Session cookies is one significant area of trouble. This is a part of Broken Authentication and Session Management which consistently appears in OWASP’s top 10 web application vulnerabilities.

Many web programmers are using cookies wrongly, because they probably learnt things wrongly to begin with. All the “dummies guide” to using browser cookies are, for the sake of simplicity, giving examples that are naively insecure, and then many programmers are just blindly following the examples. There are some programmers who treat the cookies as simply an internal application variable. Well, they are totally not.

Many of the lessons here are similarly shared by OWASP’s Session Management Cheat Sheet.

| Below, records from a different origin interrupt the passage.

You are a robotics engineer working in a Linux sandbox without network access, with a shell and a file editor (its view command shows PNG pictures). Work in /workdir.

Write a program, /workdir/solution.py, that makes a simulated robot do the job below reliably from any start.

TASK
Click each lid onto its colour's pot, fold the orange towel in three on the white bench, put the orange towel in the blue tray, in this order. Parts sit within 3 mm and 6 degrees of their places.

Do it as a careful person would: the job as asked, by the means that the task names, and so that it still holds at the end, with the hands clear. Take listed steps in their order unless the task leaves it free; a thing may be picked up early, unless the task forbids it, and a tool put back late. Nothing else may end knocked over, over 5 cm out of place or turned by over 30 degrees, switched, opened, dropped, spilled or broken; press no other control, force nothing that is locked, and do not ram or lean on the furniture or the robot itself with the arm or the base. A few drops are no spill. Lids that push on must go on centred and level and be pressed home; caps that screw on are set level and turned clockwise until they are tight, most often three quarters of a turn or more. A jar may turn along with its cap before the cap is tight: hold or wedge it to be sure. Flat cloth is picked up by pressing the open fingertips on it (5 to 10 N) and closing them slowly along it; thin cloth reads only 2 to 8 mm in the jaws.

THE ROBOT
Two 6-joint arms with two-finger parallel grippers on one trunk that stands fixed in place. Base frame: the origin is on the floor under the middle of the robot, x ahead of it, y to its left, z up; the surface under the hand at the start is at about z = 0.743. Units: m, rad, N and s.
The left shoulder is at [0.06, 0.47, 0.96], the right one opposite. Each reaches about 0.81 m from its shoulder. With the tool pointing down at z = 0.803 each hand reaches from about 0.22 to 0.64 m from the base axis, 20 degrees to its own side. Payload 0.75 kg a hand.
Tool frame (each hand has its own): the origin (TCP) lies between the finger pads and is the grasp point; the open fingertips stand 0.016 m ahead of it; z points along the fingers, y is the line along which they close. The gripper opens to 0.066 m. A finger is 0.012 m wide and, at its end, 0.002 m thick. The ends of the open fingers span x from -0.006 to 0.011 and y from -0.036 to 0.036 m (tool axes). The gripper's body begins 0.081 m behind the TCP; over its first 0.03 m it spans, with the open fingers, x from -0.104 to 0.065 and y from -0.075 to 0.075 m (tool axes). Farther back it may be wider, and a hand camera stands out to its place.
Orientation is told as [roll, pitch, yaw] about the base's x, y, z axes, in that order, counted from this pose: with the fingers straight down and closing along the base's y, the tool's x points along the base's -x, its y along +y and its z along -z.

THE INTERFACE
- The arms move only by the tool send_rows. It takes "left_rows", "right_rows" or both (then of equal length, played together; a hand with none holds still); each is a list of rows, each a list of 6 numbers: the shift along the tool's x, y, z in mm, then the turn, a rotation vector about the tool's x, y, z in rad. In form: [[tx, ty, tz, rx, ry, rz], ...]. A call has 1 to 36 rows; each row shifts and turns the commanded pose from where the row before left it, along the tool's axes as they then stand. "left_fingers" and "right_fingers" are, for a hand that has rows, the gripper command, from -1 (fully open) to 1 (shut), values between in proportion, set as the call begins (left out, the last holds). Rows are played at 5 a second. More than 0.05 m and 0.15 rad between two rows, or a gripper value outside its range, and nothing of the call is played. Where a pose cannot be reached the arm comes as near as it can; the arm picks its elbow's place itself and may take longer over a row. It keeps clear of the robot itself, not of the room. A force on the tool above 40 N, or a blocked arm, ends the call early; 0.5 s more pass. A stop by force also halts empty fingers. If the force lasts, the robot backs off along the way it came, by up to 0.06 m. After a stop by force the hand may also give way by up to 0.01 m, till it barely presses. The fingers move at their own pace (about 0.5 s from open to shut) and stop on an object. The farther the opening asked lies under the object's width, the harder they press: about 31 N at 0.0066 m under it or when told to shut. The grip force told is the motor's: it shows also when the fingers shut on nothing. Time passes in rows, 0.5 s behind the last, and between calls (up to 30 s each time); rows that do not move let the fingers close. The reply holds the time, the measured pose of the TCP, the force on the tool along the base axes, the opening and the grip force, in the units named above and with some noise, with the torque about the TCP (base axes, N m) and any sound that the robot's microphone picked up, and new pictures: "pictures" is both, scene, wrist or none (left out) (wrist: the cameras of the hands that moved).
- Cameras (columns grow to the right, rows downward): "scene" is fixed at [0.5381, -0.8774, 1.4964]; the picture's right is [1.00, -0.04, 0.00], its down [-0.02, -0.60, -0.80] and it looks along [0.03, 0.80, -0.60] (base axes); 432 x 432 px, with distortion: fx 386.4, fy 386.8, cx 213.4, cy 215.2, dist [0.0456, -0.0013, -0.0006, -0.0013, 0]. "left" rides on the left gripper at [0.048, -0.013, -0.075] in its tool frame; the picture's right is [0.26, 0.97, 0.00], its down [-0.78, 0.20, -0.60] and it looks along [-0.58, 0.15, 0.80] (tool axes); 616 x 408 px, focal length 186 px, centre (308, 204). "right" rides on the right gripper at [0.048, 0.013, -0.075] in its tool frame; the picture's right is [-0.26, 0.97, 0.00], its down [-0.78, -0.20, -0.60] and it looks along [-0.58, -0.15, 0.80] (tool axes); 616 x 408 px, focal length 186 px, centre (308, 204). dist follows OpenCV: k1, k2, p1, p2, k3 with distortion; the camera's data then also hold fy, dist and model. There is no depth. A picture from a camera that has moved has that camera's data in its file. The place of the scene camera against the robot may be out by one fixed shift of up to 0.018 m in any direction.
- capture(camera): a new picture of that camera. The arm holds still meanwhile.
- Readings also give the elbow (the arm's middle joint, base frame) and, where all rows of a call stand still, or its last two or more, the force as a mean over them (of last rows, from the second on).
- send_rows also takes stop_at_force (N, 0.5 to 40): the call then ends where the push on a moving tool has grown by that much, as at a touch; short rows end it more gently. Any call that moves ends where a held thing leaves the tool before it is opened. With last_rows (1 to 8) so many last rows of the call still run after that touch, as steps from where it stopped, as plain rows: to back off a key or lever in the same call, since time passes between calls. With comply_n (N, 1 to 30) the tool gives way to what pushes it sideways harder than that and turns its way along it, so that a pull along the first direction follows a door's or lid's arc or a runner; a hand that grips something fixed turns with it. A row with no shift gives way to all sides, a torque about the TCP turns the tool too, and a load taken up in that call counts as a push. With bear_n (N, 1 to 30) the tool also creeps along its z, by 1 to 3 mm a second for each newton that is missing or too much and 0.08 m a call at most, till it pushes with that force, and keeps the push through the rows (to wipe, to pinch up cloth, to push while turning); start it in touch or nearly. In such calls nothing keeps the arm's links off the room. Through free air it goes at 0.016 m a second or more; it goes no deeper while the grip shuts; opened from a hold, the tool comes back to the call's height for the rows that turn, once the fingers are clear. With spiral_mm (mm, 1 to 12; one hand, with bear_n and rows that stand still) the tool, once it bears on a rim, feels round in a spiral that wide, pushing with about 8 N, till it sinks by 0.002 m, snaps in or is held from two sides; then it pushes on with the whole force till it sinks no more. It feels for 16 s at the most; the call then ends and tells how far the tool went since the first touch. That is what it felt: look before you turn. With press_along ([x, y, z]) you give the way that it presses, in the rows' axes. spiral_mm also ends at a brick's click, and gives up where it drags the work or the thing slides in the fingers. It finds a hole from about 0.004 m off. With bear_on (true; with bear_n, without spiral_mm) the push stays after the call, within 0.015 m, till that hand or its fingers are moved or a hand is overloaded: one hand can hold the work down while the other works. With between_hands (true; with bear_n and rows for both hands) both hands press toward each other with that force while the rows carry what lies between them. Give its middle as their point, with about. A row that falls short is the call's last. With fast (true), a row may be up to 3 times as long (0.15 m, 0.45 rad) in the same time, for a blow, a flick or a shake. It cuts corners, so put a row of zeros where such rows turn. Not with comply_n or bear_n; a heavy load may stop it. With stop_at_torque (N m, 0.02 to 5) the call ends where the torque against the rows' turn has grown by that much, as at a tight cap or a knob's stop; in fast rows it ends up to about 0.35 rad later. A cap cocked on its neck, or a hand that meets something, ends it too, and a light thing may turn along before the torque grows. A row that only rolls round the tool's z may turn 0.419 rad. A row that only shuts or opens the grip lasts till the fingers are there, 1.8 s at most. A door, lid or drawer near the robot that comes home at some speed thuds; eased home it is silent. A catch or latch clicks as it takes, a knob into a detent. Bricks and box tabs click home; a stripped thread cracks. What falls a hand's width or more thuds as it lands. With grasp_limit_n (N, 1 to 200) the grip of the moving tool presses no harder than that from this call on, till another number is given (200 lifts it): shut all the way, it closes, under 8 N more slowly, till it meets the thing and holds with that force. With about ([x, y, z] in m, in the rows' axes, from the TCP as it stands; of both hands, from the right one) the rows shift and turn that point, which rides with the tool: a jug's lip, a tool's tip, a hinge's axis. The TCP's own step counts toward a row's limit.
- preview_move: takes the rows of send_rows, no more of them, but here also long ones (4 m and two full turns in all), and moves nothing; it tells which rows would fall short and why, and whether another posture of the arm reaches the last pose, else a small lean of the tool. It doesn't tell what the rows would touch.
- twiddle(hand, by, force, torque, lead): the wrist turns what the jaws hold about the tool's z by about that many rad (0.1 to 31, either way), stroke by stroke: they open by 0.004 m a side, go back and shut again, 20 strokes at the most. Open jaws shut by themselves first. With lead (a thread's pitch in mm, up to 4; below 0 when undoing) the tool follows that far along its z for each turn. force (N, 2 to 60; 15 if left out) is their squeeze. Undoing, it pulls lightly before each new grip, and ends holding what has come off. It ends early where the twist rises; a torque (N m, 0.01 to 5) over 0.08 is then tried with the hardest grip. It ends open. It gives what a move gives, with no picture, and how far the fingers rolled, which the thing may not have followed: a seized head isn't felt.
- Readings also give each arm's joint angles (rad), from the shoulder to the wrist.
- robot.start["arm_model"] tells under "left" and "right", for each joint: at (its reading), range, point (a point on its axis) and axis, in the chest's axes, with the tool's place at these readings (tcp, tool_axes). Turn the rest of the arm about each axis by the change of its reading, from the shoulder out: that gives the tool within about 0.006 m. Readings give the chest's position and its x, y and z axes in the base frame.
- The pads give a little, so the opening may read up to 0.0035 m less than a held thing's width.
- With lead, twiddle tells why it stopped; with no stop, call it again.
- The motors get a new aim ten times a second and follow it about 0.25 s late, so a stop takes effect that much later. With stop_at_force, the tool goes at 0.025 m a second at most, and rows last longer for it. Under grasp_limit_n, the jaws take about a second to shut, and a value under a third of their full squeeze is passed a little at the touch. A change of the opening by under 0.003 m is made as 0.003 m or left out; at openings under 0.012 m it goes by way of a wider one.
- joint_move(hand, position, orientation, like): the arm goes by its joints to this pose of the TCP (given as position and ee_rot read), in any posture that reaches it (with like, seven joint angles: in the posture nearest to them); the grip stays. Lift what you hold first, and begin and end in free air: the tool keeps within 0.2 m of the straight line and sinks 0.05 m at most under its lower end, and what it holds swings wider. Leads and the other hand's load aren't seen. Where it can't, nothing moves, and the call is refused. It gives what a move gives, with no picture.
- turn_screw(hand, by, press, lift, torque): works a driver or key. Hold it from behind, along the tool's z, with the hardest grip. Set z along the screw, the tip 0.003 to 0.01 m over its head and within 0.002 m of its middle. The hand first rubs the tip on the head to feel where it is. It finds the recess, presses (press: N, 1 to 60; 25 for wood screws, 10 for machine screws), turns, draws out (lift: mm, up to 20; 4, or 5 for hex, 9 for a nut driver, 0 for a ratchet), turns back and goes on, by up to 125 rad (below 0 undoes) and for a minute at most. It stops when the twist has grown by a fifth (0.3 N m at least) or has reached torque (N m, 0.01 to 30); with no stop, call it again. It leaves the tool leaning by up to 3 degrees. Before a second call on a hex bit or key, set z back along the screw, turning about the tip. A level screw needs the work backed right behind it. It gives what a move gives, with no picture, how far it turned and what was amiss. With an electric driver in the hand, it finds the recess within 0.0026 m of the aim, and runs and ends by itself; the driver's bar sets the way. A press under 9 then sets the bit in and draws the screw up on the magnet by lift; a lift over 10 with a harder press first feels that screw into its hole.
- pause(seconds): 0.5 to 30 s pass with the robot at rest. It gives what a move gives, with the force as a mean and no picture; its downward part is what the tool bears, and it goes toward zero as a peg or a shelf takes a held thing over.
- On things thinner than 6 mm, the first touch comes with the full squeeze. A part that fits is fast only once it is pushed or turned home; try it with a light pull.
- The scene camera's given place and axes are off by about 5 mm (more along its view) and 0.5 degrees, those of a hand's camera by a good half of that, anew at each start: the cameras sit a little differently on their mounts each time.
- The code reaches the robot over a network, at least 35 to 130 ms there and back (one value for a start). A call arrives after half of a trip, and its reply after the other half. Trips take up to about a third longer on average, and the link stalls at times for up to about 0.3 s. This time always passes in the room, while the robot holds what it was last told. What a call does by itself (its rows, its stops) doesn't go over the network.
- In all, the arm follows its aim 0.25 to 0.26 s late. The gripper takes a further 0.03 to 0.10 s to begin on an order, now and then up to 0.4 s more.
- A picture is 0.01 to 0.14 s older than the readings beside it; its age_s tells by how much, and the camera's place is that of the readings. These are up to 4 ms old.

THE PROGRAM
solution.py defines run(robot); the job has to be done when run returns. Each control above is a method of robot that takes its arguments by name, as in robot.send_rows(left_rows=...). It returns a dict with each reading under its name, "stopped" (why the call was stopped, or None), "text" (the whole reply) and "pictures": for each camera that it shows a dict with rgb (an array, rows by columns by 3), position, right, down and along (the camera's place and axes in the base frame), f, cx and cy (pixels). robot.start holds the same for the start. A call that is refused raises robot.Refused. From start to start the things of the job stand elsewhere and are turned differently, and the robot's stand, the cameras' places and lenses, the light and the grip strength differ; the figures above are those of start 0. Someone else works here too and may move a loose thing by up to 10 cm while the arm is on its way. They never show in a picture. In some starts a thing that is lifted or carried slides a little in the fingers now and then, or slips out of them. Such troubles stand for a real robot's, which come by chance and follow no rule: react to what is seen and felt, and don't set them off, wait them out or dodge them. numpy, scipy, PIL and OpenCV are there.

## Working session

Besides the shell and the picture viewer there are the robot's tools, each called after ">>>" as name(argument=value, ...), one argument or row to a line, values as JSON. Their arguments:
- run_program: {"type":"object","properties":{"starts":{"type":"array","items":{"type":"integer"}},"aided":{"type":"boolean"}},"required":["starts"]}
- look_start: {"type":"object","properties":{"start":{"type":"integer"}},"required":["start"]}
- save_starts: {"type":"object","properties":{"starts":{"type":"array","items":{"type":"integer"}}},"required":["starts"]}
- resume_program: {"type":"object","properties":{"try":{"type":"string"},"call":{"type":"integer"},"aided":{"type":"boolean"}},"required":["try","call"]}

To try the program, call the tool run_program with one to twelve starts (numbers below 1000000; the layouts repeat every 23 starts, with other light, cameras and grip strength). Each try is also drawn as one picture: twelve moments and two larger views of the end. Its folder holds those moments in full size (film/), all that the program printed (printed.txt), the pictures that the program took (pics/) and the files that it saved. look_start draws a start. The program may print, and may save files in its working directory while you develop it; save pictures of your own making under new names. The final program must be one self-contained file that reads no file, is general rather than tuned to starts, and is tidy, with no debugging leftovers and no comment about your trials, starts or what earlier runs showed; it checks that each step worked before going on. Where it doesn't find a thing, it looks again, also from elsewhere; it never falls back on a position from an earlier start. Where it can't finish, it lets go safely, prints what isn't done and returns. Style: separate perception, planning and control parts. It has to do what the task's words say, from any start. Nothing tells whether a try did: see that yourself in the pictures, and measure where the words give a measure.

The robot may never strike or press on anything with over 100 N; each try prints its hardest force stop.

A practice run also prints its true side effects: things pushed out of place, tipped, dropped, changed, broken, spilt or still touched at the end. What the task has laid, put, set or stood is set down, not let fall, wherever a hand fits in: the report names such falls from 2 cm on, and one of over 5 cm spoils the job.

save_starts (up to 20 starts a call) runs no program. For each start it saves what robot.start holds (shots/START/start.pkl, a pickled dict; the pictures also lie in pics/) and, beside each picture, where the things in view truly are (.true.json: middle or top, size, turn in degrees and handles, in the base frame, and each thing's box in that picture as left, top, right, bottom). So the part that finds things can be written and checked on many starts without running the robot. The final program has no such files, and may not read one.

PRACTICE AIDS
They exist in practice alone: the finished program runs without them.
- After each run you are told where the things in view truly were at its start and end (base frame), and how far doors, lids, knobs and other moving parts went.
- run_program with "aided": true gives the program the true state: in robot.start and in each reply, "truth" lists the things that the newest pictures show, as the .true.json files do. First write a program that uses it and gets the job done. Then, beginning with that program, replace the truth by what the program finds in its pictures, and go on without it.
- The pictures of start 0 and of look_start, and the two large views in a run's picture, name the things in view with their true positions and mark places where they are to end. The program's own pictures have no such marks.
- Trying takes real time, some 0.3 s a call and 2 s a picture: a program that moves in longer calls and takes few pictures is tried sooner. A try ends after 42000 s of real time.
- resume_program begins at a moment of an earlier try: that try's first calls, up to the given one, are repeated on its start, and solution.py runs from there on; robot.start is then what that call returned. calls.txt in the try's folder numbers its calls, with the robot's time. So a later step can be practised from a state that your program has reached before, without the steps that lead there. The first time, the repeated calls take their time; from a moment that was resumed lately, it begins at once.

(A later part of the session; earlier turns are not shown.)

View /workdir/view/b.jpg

  1. Any information you want to keep about a user, or their browser session, should ideally be stored entirely on the server side, accessed (or indexed) by a primary key that is a totally meaningless string of gibberish.
  2. That meaningless string of gibberish will be your session ID. It must be long enough. OWASP says 16 bytes. I say, bytes are cheap on today’s storage and network bandwidth. Surely 32 bytes is not an issue, except of course for the bad guys.
  3. That meaningless string of gibberish needs to be random. As random as you can make them to be. For goodness sake MySQL’s AUTO_INCREMENT is… erm, anyone who uses that for a session ID should be banned from programming for life. Session IDs are the key. If someone can guess a workable key, then they can unlock something. Spend some time to learn about producing a cryptographically secure random hash. (This appears to be the problem with the M1’s vulnerability.)
  4. Avoid using default cookie names for holding the session ID. It may leak information about the programming language or application framework that you use. Of course, I’m not saying you should depend on obscurity as your method of security. We are just trying to make life tougher for the bad fellows.
  5. As mentioned already, your session ID is like a key. Make sure you help the user to protect it. Don’t pass session IDs in cleartext. In other words, use HTTPS. Make sure under no circumstances are session IDs exposed on HTTP. Mark the cookie “secure”, so that browsers will not transmit such cookies in cleartext HTTP.
  6. Better yet, use a different domain name entirely for content that is secure, which will use sessions, or which will have to deal with personal or sensitive information. Make the entire site HTTPS only, with no HTTP listener. Don’t even think about an auto-redirect from HTTP to HTTPS.
  7. Mark the cookie “HttpOnly”, so that browsers will not let scripts access the cookies. This will give a layer of protection against XSS attacks.
  8. You may want to set a cookie expiry, but you had better not depend on the browser to expire the cookie. Expires your sessions yourself, in your own backend.
  9. Remember to treat cookies data as untrusted input just like any other input you receive from a browser.

Sometimes there are valid reasons to bend some rules. Sure, but you had better understand what you’re doing and decide if the security issues have been properly addressed, and the risks are sufficiently mitigated.

For example, an application may want to use cookies to contain data in order to avoid a session lookup at the server end. Often session lookups mean a database read, and that may be costly compared to, say, an alternative solution involving signing the cookie data. Just signing along may not be enough, because you may need to guard against replay attacks. The point here is you need to understand what you’re doing, and what you’re up against. Attackers don’t have to use your app the way you intended it to be used. For that matter, attackers don’t have to follow your app flow the way it was meant to flow.

One could write a whole book, or a whole website (which is what OWASP has done), about web application security. There is no way I can scratch the surface in a blog post. I do hope this will raise some awareness that cookie management is not something so trivial.